Su questo processo spacca Italia non si capisce, infatti, più nulla: cioè se si farà entro il 2023 per davvero come dicono Lega e la Meloni, se Forza Italia frena o fa solo finte; se il PD che sarà (quello di Bonaccini o della Schlein o di Cuperlo o della De Micheli?) ha una linea chiara o come al solito si annaca? Una gran confusione, insomma, ma resta il merito del progetto su cui il presidente della Repubblica Mattarella si sta esprimendo da mesi senza mai citarlo per richiamare una cosa sola fondamentale: salvare l’unità dell’Italia.

E, invece, non ci siamo proprio, se guardiamo al punto di partenza che dovrebbe essere quello della diseguaglianza che, però, viene fatta passare inopinatamente per essere equa, che sia cioè giusto trattare inegualmente chi si trova in difficoltà, soprattutto se non è stato capace di raggiungere gli stessi traguardi di chi sta meglio.

Questa è in soldoni la logica dell’“autonomia differenziata” o “regionalismo differenziato”. La Lega ne fa un cavallo di battaglia.

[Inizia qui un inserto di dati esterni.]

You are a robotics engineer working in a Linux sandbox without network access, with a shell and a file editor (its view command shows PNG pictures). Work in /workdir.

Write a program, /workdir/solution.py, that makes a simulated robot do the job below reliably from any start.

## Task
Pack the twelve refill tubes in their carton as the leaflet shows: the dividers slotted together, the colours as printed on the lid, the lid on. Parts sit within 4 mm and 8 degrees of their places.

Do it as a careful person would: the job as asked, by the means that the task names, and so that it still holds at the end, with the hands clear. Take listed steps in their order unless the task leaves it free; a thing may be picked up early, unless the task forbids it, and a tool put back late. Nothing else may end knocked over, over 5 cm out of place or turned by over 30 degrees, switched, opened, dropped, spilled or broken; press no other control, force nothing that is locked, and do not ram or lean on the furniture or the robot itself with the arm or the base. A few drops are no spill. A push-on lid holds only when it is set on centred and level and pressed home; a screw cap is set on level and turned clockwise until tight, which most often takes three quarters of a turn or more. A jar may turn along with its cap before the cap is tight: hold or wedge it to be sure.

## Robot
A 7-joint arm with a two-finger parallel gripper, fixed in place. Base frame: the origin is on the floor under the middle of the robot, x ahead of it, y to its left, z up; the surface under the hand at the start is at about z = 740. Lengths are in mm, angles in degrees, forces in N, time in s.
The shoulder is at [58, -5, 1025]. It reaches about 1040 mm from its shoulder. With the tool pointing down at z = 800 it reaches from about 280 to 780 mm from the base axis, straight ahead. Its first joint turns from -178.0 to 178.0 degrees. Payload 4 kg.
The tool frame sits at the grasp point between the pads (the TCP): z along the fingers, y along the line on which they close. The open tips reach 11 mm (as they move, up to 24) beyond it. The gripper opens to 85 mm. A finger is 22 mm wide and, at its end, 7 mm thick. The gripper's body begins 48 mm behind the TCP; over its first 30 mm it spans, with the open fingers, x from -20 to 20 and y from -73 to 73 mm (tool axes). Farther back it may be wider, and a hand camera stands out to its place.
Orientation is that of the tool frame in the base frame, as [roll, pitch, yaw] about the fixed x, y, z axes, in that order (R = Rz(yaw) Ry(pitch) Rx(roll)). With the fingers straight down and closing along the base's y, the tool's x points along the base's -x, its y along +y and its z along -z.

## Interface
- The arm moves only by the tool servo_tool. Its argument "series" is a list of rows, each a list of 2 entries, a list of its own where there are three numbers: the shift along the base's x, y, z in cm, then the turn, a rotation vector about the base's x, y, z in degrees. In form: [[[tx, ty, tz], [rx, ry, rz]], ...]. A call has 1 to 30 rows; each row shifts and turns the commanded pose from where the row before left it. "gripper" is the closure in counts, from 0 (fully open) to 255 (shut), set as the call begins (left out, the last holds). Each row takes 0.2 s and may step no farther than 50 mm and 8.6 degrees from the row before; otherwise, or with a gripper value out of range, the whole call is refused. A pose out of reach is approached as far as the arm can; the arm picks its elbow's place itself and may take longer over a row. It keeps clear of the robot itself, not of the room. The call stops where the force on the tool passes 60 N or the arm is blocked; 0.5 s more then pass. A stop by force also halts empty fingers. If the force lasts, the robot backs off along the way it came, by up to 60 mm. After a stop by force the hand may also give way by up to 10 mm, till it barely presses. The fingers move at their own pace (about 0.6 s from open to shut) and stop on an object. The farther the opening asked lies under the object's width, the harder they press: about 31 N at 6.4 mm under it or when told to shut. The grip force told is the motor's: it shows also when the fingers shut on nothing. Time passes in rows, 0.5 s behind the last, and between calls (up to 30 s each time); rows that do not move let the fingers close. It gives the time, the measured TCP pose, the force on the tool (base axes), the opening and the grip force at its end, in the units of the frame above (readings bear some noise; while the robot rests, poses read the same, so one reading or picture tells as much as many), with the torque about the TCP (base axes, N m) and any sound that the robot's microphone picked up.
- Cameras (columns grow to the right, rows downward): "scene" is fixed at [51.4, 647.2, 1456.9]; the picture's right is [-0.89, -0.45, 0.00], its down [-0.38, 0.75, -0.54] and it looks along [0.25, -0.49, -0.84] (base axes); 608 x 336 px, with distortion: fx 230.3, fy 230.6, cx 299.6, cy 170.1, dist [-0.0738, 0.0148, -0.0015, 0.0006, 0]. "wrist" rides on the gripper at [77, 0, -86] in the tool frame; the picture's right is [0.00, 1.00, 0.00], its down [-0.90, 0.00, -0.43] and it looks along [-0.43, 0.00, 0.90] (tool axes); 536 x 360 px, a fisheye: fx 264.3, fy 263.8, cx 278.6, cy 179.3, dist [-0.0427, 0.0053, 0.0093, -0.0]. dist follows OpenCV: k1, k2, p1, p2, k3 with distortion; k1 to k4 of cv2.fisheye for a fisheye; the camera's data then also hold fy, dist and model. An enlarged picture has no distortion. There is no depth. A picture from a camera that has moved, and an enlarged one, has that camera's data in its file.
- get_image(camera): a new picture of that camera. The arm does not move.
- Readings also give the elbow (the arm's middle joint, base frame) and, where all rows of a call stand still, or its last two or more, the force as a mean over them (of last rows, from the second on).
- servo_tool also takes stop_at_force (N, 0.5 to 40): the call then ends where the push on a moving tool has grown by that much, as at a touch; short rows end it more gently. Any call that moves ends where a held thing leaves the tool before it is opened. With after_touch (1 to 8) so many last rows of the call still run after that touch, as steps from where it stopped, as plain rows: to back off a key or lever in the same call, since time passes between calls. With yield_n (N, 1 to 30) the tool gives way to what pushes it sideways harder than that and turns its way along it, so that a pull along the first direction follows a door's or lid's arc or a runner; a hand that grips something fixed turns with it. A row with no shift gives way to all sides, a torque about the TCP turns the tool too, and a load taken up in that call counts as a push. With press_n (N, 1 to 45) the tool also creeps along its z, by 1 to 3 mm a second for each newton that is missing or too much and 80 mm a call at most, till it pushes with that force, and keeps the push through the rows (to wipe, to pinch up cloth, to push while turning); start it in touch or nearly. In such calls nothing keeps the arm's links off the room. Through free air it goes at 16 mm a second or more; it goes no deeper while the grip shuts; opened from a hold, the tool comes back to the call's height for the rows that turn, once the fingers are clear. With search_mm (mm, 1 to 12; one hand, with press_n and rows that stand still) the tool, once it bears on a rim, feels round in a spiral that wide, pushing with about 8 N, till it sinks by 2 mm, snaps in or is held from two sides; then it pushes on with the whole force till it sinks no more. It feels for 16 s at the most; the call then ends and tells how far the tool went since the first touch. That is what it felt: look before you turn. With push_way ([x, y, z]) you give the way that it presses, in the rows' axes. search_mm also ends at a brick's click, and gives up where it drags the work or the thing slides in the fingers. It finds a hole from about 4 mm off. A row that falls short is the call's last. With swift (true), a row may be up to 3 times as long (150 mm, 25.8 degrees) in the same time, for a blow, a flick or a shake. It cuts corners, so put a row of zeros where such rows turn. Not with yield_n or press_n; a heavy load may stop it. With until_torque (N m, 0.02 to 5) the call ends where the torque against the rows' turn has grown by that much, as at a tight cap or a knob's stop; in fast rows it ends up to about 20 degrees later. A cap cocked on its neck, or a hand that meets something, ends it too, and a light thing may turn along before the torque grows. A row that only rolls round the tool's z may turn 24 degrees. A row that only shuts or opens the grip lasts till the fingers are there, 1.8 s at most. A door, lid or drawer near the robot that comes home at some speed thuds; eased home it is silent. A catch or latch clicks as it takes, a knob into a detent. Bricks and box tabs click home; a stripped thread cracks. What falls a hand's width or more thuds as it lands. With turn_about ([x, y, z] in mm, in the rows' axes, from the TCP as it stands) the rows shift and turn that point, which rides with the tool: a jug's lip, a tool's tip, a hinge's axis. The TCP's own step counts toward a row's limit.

Il Pd non è per nulla chiaro. Le regioni del centro-nord, non importa se a guida leghista o democratica, condividono questa logica. Non ci si faccia ingannare dai “distinguo” di alcuni candidati in corsa per la segreteria del Pd.

Vediamo di capire la logica della diseguaglianza funzionale, applicata alle regioni. Ha scritto Nadia Urbinati: ‘’si tratta di un criterio che fa del merito il principio di redistribuzione (una blasfemia per chi crede nella giustizia sociale): ciascuno sta laddove merita di stare e le buone regole sono quelle che si accordano a questo principio; se l’attore non riesce entra in azione, finanze permettendo, lo Stato’’.

Per alcuni candidati Pd, da questa politica del sussidio devono essere tenute fuori quelle cose strettamente necessarie alla vita della nazione: scuola dell’obbligo (ma non necessariamente buona per tutti e dovunque) e sanità (minima assistenza, non necessariamente la copertura di tutte le necessità).

Il minimo per vivere può essere oggetto dello Stato.  Il resto è lasciato al potere attuativo degli attori regionali. La proposta di regionalismo differenziato rientra in questa logica della diseguaglianza funzionale.

Essa dice questo: le regioni del centro-nord producono la maggior parte della ricchezza nazionale; devono poter trasferire allo Stato non in rapporto a quel che ad esso serve per tenere in piedi una politica di perequazione tra tutte le parti del territorio della Repubblica

Le regioni ricche hanno l’esigenza di preservare i loro livelli di vita e devono poter disporre di più risorse in proporzione. Più sono forti e più si rafforzano, all’opposto delle altre. In parte questo sta già avvenendo: la sanità è un bene pubblico (per i cittadini della regione) ma diventa un bene di consumo per le altre regioni se i loro cittadini hanno bisogno di accedervi.

La politica del regionalismo differenziato è dunque fatalmente destinata a produrre progressivamente più diseguaglianza, e comunque a non appianare le diseguaglianze: essa renderà le regioni del centro-sud clienti dei servizi prodotti al centro-nord perché avranno sempre meno risorse necessarie a riqualificare i loro servizi.

Il regionalismo differenziato è un affare lucrativo che genera diseguaglianza. È l’opposto di quanto prescrive l’articolo 3 della Costituzione. I candidati del PD saranno corresponsabili di questa torsione inegualitaria, si chiede Urbinati? Abbiamo seri dubbi se pensiamo che tre su quattro vengono da quella ricca e operosa Emilia e l’altro da Trieste e che tutti e quattro hanno ottenuto solidi rapporti in potentati meridionali del PD che non è ben chiaro a cosa mirino. Bisognerebbe chiederlo a De Luca o ad Emiliano sodali di Bonaccini in questa corsa ma sull’argomento glissano.